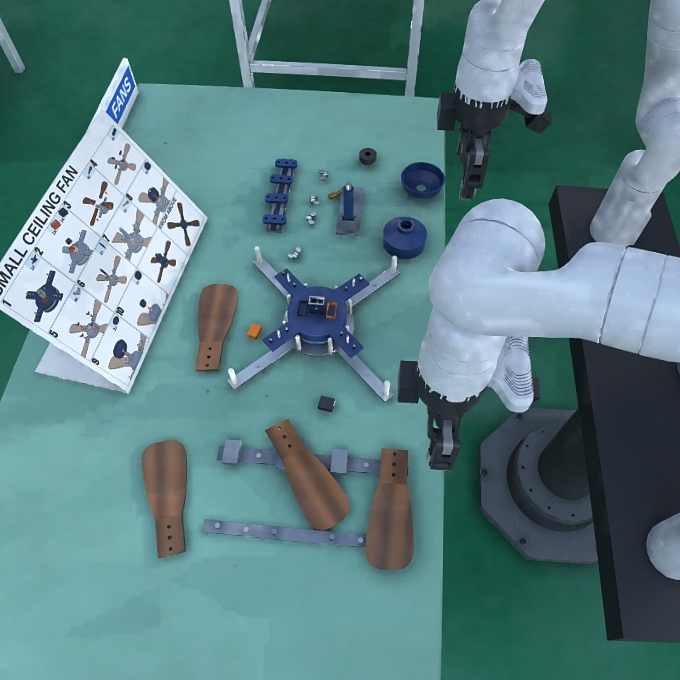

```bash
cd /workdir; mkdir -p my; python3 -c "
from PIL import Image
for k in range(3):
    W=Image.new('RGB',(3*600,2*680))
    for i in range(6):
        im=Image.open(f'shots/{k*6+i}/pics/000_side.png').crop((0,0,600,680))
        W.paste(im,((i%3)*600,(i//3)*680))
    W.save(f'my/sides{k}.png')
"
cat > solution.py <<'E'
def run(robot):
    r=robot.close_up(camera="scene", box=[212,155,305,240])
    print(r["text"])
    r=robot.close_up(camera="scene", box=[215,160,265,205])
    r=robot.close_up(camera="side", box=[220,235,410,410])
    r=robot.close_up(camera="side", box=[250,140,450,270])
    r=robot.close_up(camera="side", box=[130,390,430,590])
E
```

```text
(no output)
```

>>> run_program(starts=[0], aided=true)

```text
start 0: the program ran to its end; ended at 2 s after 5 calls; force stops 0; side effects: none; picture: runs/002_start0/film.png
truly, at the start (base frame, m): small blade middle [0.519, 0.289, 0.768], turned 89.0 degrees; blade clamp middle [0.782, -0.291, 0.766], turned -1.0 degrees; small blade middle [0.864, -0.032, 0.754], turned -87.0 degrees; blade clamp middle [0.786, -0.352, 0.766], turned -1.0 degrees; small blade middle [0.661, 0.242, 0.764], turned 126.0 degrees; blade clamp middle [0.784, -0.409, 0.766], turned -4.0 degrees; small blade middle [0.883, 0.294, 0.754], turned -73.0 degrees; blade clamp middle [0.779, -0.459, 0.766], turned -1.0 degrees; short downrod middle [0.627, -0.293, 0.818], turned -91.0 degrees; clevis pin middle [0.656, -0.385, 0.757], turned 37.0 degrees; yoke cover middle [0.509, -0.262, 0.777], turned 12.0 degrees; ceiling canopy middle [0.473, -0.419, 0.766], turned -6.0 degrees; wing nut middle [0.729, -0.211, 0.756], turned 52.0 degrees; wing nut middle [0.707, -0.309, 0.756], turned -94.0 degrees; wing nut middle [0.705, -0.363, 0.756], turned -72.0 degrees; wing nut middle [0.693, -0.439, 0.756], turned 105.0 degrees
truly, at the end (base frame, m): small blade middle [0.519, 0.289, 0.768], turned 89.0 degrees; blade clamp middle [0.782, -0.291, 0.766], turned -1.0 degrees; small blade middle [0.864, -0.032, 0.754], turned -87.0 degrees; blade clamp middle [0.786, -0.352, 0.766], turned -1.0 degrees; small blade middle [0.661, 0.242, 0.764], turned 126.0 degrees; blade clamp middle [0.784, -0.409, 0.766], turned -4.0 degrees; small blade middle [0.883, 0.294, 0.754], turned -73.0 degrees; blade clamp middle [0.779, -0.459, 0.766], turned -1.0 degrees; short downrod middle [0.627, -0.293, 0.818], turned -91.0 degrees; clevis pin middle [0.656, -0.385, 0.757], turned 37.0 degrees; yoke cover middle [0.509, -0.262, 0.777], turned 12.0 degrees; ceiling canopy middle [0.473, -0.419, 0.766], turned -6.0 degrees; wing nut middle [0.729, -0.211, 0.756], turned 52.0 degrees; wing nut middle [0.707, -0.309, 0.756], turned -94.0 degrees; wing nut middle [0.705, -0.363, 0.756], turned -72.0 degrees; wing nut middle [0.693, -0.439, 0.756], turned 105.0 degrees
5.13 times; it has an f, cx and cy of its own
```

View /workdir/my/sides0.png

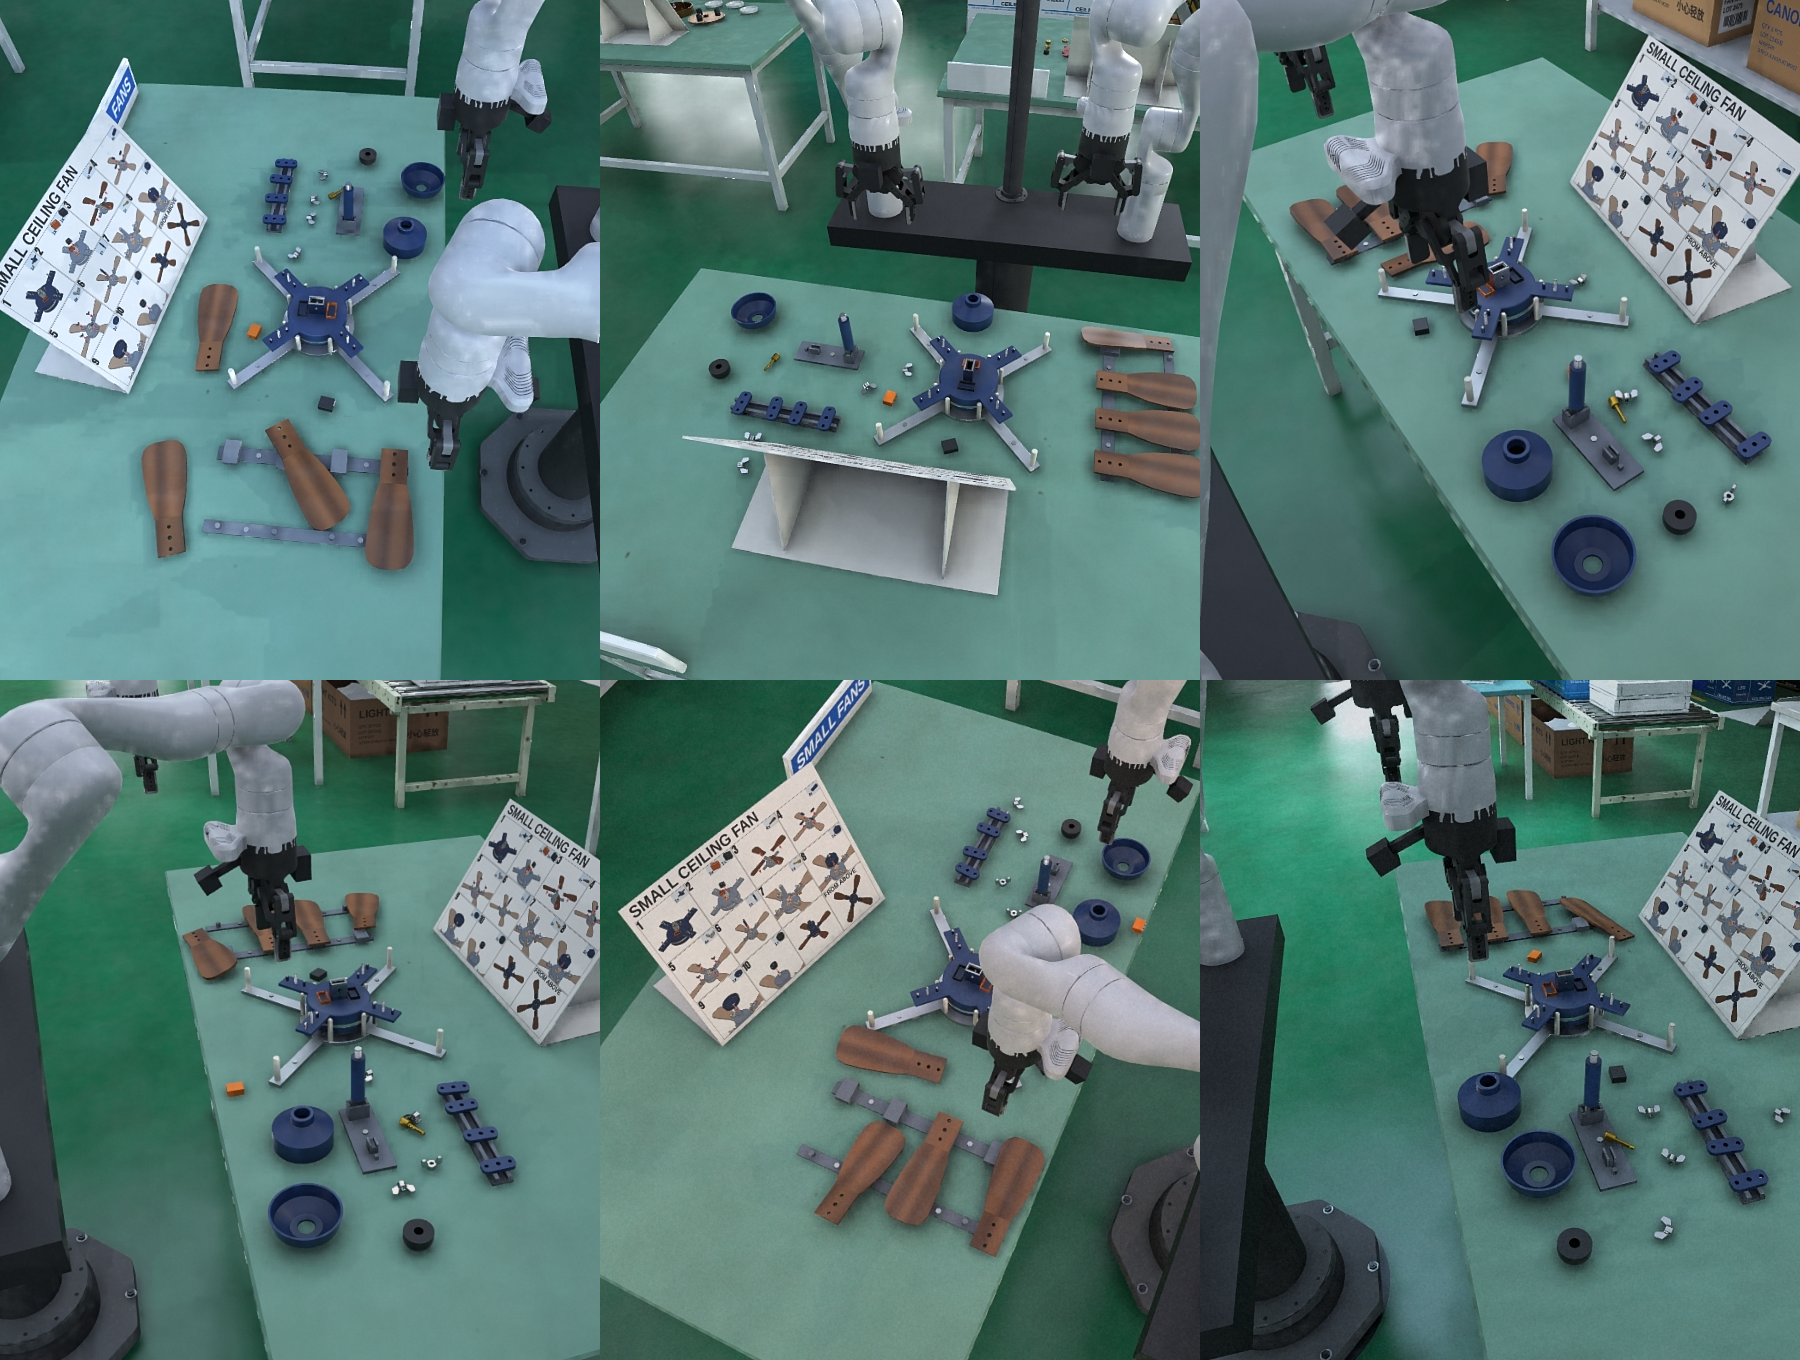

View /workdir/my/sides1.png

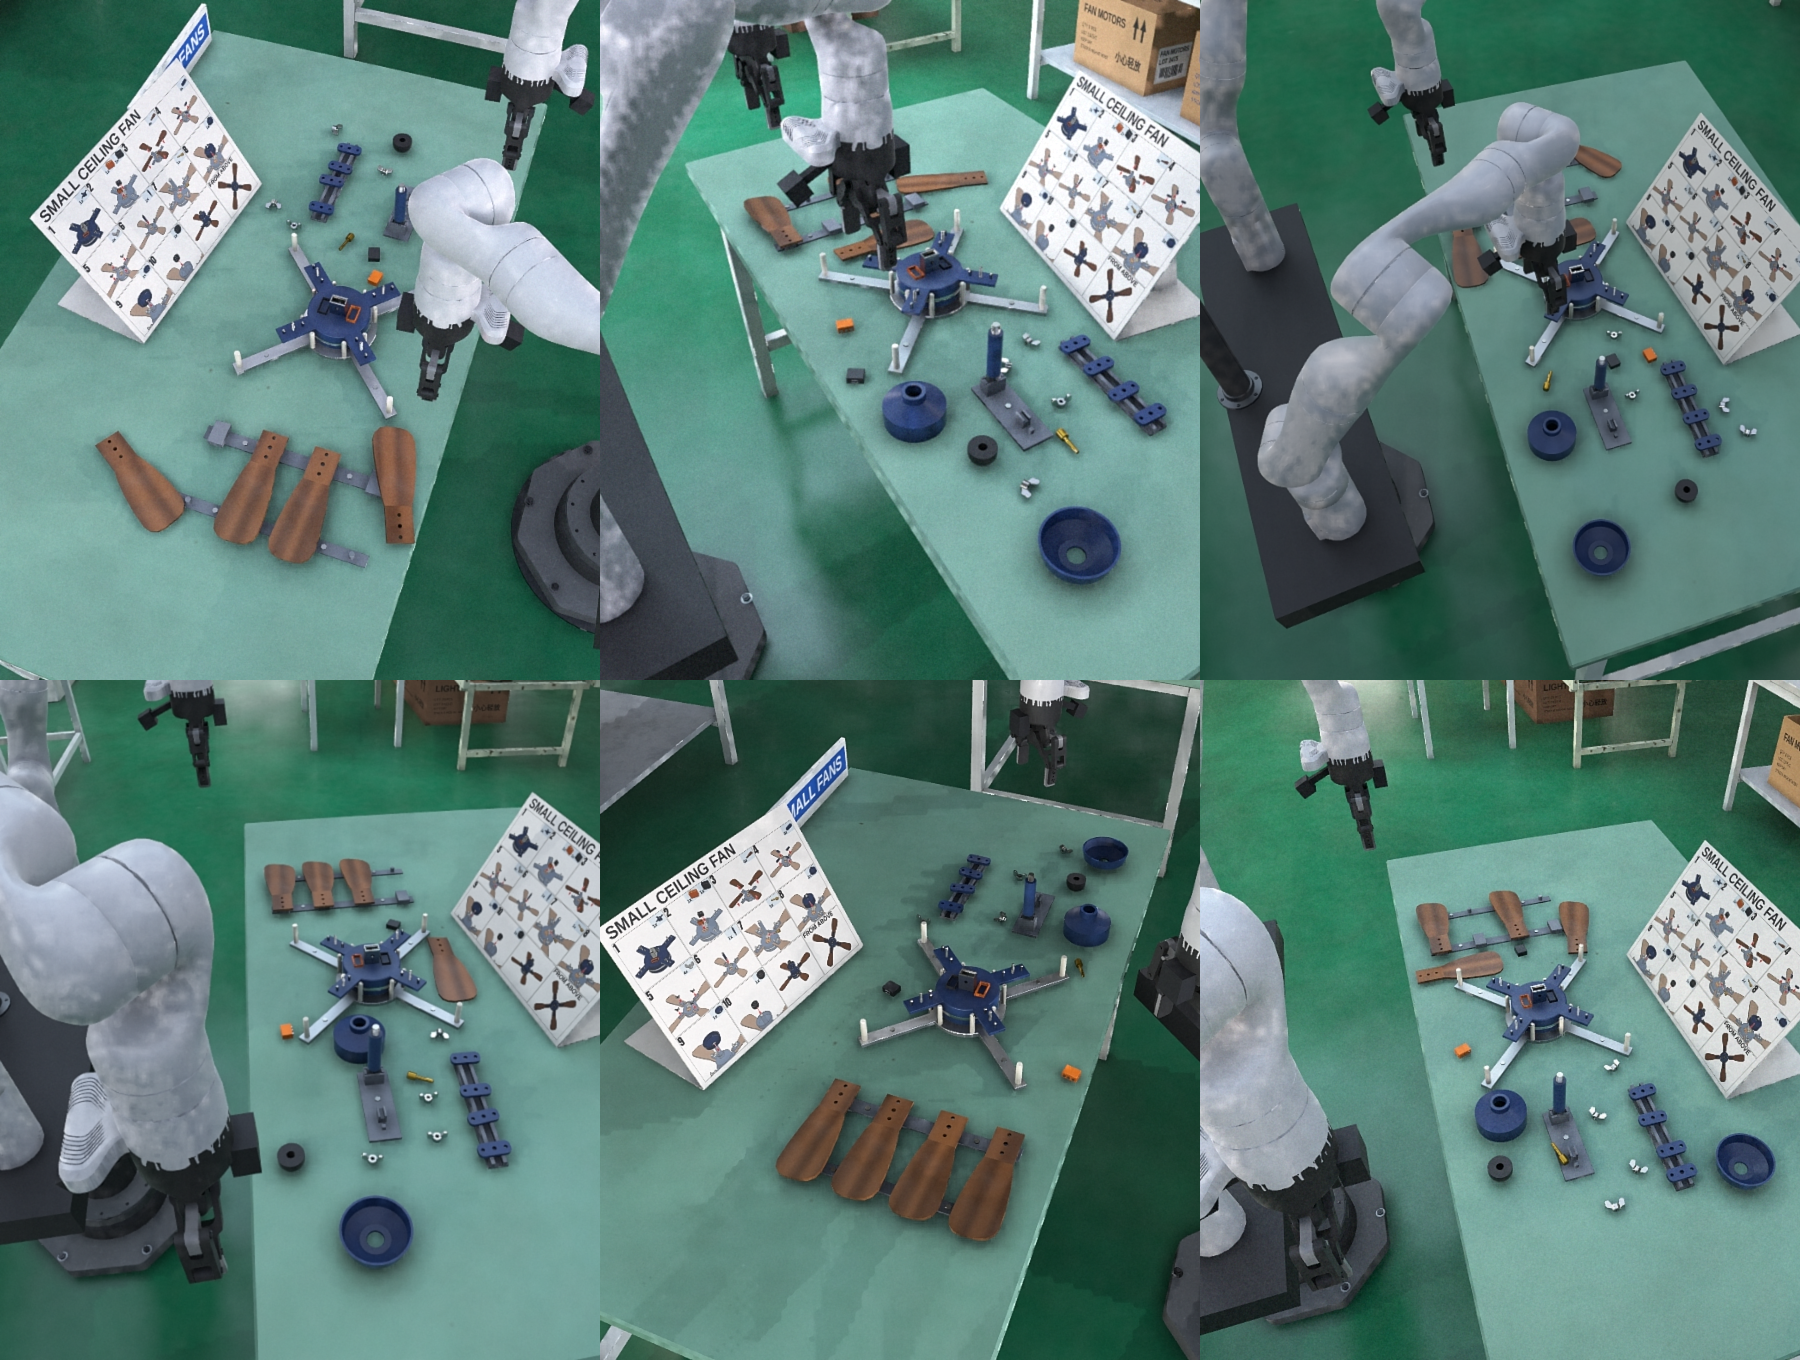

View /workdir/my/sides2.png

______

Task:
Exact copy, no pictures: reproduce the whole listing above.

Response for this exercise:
```bash
cd /workdir; mkdir -p my; python3 -c "
from PIL import Image
for k in range(3):
    W=Image.new('RGB',(3*600,2*680))
    for i in range(6):
        im=Image.open(f'shots/{k*6+i}/pics/000_side.png').crop((0,0,600,680))
        W.paste(im,((i%3)*600,(i//3)*680))
    W.save(f'my/sides{k}.png')
"
cat > solution.py <<'E'
def run(robot):
    r=robot.close_up(camera="scene", box=[212,155,305,240])
    print(r["text"])
    r=robot.close_up(camera="scene", box=[215,160,265,205])
    r=robot.close_up(camera="side", box=[220,235,410,410])
    r=robot.close_up(camera="side", box=[250,140,450,270])
    r=robot.close_up(camera="side", box=[130,390,430,590])
E
```

```text
(no output)
```

>>> run_program(starts=[0], aided=true)

```text
start 0: the program ran to its end; ended at 2 s after 5 calls; force stops 0; side effects: none; picture: runs/002_start0/film.png
truly, at the start (base frame, m): small blade middle [0.519, 0.289, 0.768], turned 89.0 degrees; blade clamp middle [0.782, -0.291, 0.766], turned -1.0 degrees; small blade middle [0.864, -0.032, 0.754], turned -87.0 degrees; blade clamp middle [0.786, -0.352, 0.766], turned -1.0 degrees; small blade middle [0.661, 0.242, 0.764], turned 126.0 degrees; blade clamp middle [0.784, -0.409, 0.766], turned -4.0 degrees; small blade middle [0.883, 0.294, 0.754], turned -73.0 degrees; blade clamp middle [0.779, -0.459, 0.766], turned -1.0 degrees; short downrod middle [0.627, -0.293, 0.818], turned -91.0 degrees; clevis pin middle [0.656, -0.385, 0.757], turned 37.0 degrees; yoke cover middle [0.509, -0.262, 0.777], turned 12.0 degrees; ceiling canopy middle [0.473, -0.419, 0.766], turned -6.0 degrees; wing nut middle [0.729, -0.211, 0.756], turned 52.0 degrees; wing nut middle [0.707, -0.309, 0.756], turned -94.0 degrees; wing nut middle [0.705, -0.363, 0.756], turned -72.0 degrees; wing nut middle [0.693, -0.439, 0.756], turned 105.0 degrees
truly, at the end (base frame, m): small blade middle [0.519, 0.289, 0.768], turned 89.0 degrees; blade clamp middle [0.782, -0.291, 0.766], turned -1.0 degrees; small blade middle [0.864, -0.032, 0.754], turned -87.0 degrees; blade clamp middle [0.786, -0.352, 0.766], turned -1.0 degrees; small blade middle [0.661, 0.242, 0.764], turned 126.0 degrees; blade clamp middle [0.784, -0.409, 0.766], turned -4.0 degrees; small blade middle [0.883, 0.294, 0.754], turned -73.0 degrees; blade clamp middle [0.779, -0.459, 0.766], turned -1.0 degrees; short downrod middle [0.627, -0.293, 0.818], turned -91.0 degrees; clevis pin middle [0.656, -0.385, 0.757], turned 37.0 degrees; yoke cover middle [0.509, -0.262, 0.777], turned 12.0 degrees; ceiling canopy middle [0.473, -0.419, 0.766], turned -6.0 degrees; wing nut middle [0.729, -0.211, 0.756], turned 52.0 degrees; wing nut middle [0.707, -0.309, 0.756], turned -94.0 degrees; wing nut middle [0.705, -0.363, 0.756], turned -72.0 degrees; wing nut middle [0.693, -0.439, 0.756], turned 105.0 degrees
5.13 times; it has an f, cx and cy of its own
```

View /workdir/my/sides0.png


View /workdir/my/sides1.png


View /workdir/my/sides2.png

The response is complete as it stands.